Wer beneidet nicht manchmal Kinder? Wie sie mit glitzernden Augen in die Welt blicken, voller Zuversicht und Neugierde, und nicht den geringsten Zweifel daran hegend, dass ihre Weltanschauung der Realität entspricht? In ihren Köpfen hat alles seine Ordnung. Kinder dürfen noch Fehler machen. Sie lernen von den Eltern und nehmen sich ein Beispiel an ihnen, denn diese sind unfehlbar und wissen immer, was zu tun ist. Irgendwann werden sie selbst zu den Erwachsenen gehören und davon profitieren können, perfekt zu sein und niemals Angst haben oder traurig sein zu müssen, denn mit dem Erwachsensein ist ein bestimmtes Selbstgefühl verbunden, das wohl ab einem bestimmten Zeitpunkt eintreten wird - vermutlich dann, wenn die Pubertät abgeschlossen ist.
Wie schön stellt man sich das alles vor! Man kämpft sich durch die Probleme und Krisen, die man als pubertierender Jugendlicher eben so hat - mit jedem Pickel, den man erfolgreich aus dem Gesicht beseitigt, hofft man, diesem neuen und ersehnten Selbstgefühl ein wenig näher zu kommen. Irgendwann dämmert es einem dann: Man ist immer noch die gleiche Person und fühlt sich auch immer noch gleich- und das wird vermutlich ewig so bleiben. Es gibt keine magische Schwelle zwischen Kindheit und Erwachsensein und es gibt nichts, woran man den Unterschied konkret festmachen könnte.

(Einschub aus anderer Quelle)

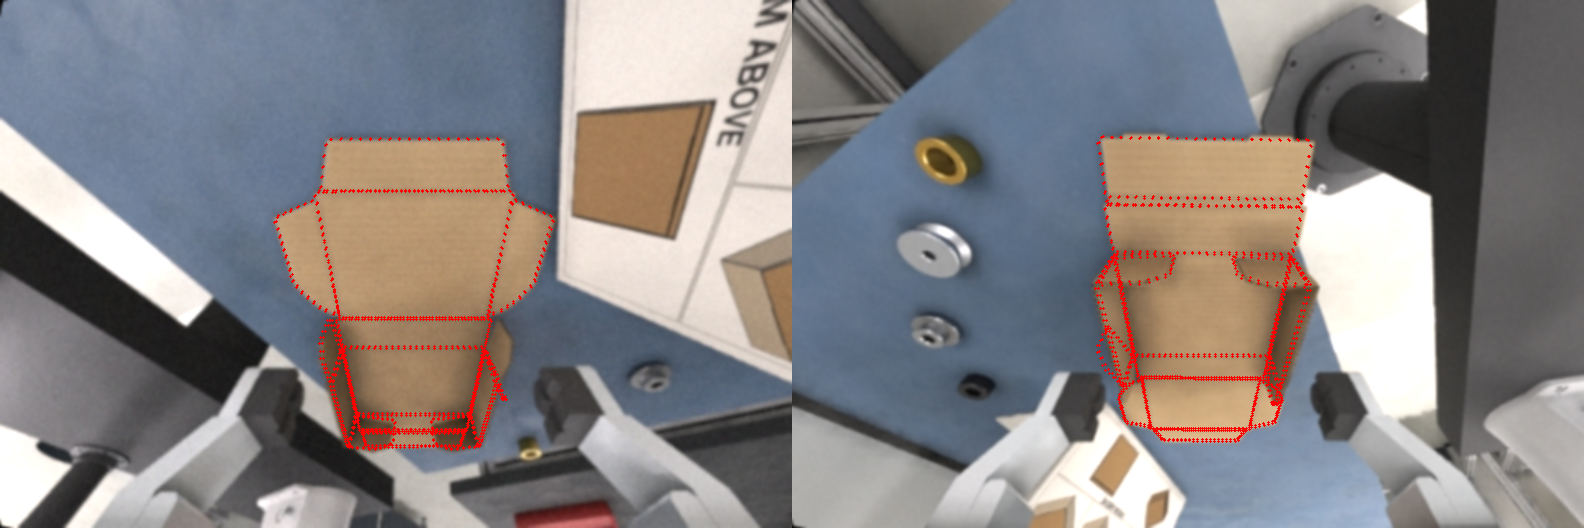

Früher Berg der Erkenntnis
Möglicherweise hat es einem schon früher gedämmert. Zumindest dürfte sich der Verdacht spätestens dann eingeschlichen haben, als man die traumatisierende Wahrheit erfahren hat, dass es den Nikolaus gar nicht gibt. Die meisten haben da wohl das eine oder andere Tränchen fließen lassen, denn es gibt so viel, was man daraus schließen kann. Erstens: Menschen lügen und unsere Eltern bilden da keine Ausnahme. Es mag zu unserem Schutz sein, um uns eine besonders schöne Kindheit zu bescheren oder ganz einfach im Sinne unseres Wohlergehens und nichtsdestotrotz fragt man sich: Hätte man die Lüge bevorzugt, wenn man die Wahl gehabt hätte, oder wäre man doch lieber von vorne herein im Klaren gewesen? Und wenn man in dieser Sache belogen wurde, gibt es da nicht möglicherweise andere Dinge, die einem vorenthalten wurden? Verzeihen tut man den Eltern ja dann trotzdem, weil man weiß, dass sie es gut mit uns gemeint haben und dass es keine Menschen gibt, die so durch und durch selbstlos sind und eine solche Herzensgüte besitzen, dass sie jedes Kind auf dieser Welt gleichermaßen beschenken, ohne etwas dafür zu verlangen, ist im Grunde noch viel desillusionierender. Hinzu kommt, dass unsere Eltern uns Jahr für Jahr immer wieder in dem Maße beschenkt haben, dass es unter Umständen ihre finanziellen Möglichkeiten überstiegen hat und doch haben sie darauf bestanden, uns diese Freude zu machen. Dieser Punkt ist wohl das wichtigste, was man in dem Moment realisiert.
Die meist unterschätzte Arbeit der Welt
Denn haben unsere Eltern das nicht oft getan, uns so viel zu geben, dass es eigentlich den Rahmen ihrer Kapazitäten gesprengt hat? Um der Elternrolle gerecht zu werden, muss man Ansprüchen gerecht werden, denen man eigentlich gar nicht gerecht werden kann. Man will vor den Kindern weder Schwäche zeigen, noch Wut, Trauer, Enttäuschung oder sonstige negativen Gefühle und ganz gleich was man fühlt, man muss für die Kinder immer die starke Schulter sein. Bei allem, was man tut, steht man unter dem Druck, so zu handeln, dass man ein gutes Vorbild abgibt.
Die Liste von den Erwartungen, die man als gute Eltern erfüllen muss, ist lang und als Kind merkt man plötzlich, dass das alles eigentlich nicht gerecht ist. Es wäre demnach wünschenswert, wenn alle jungen Menschen selbst einmal in das Weihnachtsmannkostüm schlüpfen- und versuchen würden, ihren Eltern ein wenig von dem zurückzugeben, was diese einst für sie getan haben- und immer noch tun.